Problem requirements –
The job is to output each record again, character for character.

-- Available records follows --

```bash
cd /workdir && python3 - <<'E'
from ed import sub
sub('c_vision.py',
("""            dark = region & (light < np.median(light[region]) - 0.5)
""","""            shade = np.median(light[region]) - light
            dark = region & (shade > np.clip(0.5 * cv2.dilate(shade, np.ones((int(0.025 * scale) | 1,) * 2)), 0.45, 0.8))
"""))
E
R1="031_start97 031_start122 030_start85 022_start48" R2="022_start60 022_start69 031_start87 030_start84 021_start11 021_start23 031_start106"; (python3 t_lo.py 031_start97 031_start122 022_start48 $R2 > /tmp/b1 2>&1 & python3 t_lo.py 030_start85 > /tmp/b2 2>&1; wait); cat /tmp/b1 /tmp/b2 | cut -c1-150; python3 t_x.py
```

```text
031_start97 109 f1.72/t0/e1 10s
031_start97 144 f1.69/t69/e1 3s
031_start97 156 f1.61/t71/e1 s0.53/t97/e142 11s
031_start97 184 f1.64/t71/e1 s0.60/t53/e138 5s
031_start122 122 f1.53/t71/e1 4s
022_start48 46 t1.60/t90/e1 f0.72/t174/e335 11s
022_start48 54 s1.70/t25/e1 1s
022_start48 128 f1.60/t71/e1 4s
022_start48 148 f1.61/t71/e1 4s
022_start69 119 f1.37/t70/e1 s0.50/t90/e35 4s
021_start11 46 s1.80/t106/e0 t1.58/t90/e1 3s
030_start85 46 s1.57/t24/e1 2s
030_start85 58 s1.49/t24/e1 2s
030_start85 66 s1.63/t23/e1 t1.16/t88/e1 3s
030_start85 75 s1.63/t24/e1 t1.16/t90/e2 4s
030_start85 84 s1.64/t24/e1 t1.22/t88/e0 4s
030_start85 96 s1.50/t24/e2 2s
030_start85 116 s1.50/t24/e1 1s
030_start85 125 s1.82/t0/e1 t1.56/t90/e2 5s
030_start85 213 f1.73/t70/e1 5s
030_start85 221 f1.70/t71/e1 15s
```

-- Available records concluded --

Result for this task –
```bash
cd /workdir && python3 - <<'E'
from ed import sub
sub('c_vision.py',
("""            dark = region & (light < np.median(light[region]) - 0.5)
""","""            shade = np.median(light[region]) - light
            dark = region & (shade > np.clip(0.5 * cv2.dilate(shade, np.ones((int(0.025 * scale) | 1,) * 2)), 0.45, 0.8))
"""))
E
R1="031_start97 031_start122 030_start85 022_start48" R2="022_start60 022_start69 031_start87 030_start84 021_start11 021_start23 031_start106"; (python3 t_lo.py 031_start97 031_start122 022_start48 $R2 > /tmp/b1 2>&1 & python3 t_lo.py 030_start85 > /tmp/b2 2>&1; wait); cat /tmp/b1 /tmp/b2 | cut -c1-150; python3 t_x.py
```

```text
031_start97 109 f1.72/t0/e1 10s
031_start97 144 f1.69/t69/e1 3s
031_start97 156 f1.61/t71/e1 s0.53/t97/e142 11s
031_start97 184 f1.64/t71/e1 s0.60/t53/e138 5s
031_start122 122 f1.53/t71/e1 4s
022_start48 46 t1.60/t90/e1 f0.72/t174/e335 11s
022_start48 54 s1.70/t25/e1 1s
022_start48 128 f1.60/t71/e1 4s
022_start48 148 f1.61/t71/e1 4s
022_start69 119 f1.37/t70/e1 s0.50/t90/e35 4s
021_start11 46 s1.80/t106/e0 t1.58/t90/e1 3s
030_start85 46 s1.57/t24/e1 2s
030_start85 58 s1.49/t24/e1 2s
030_start85 66 s1.63/t23/e1 t1.16/t88/e1 3s
030_start85 75 s1.63/t24/e1 t1.16/t90/e2 4s
030_start85 84 s1.64/t24/e1 t1.22/t88/e0 4s
030_start85 96 s1.50/t24/e2 2s
030_start85 116 s1.50/t24/e1 1s
030_start85 125 s1.82/t0/e1 t1.56/t90/e2 5s
030_start85 213 f1.73/t70/e1 5s
030_start85 221 f1.70/t71/e1 15s
```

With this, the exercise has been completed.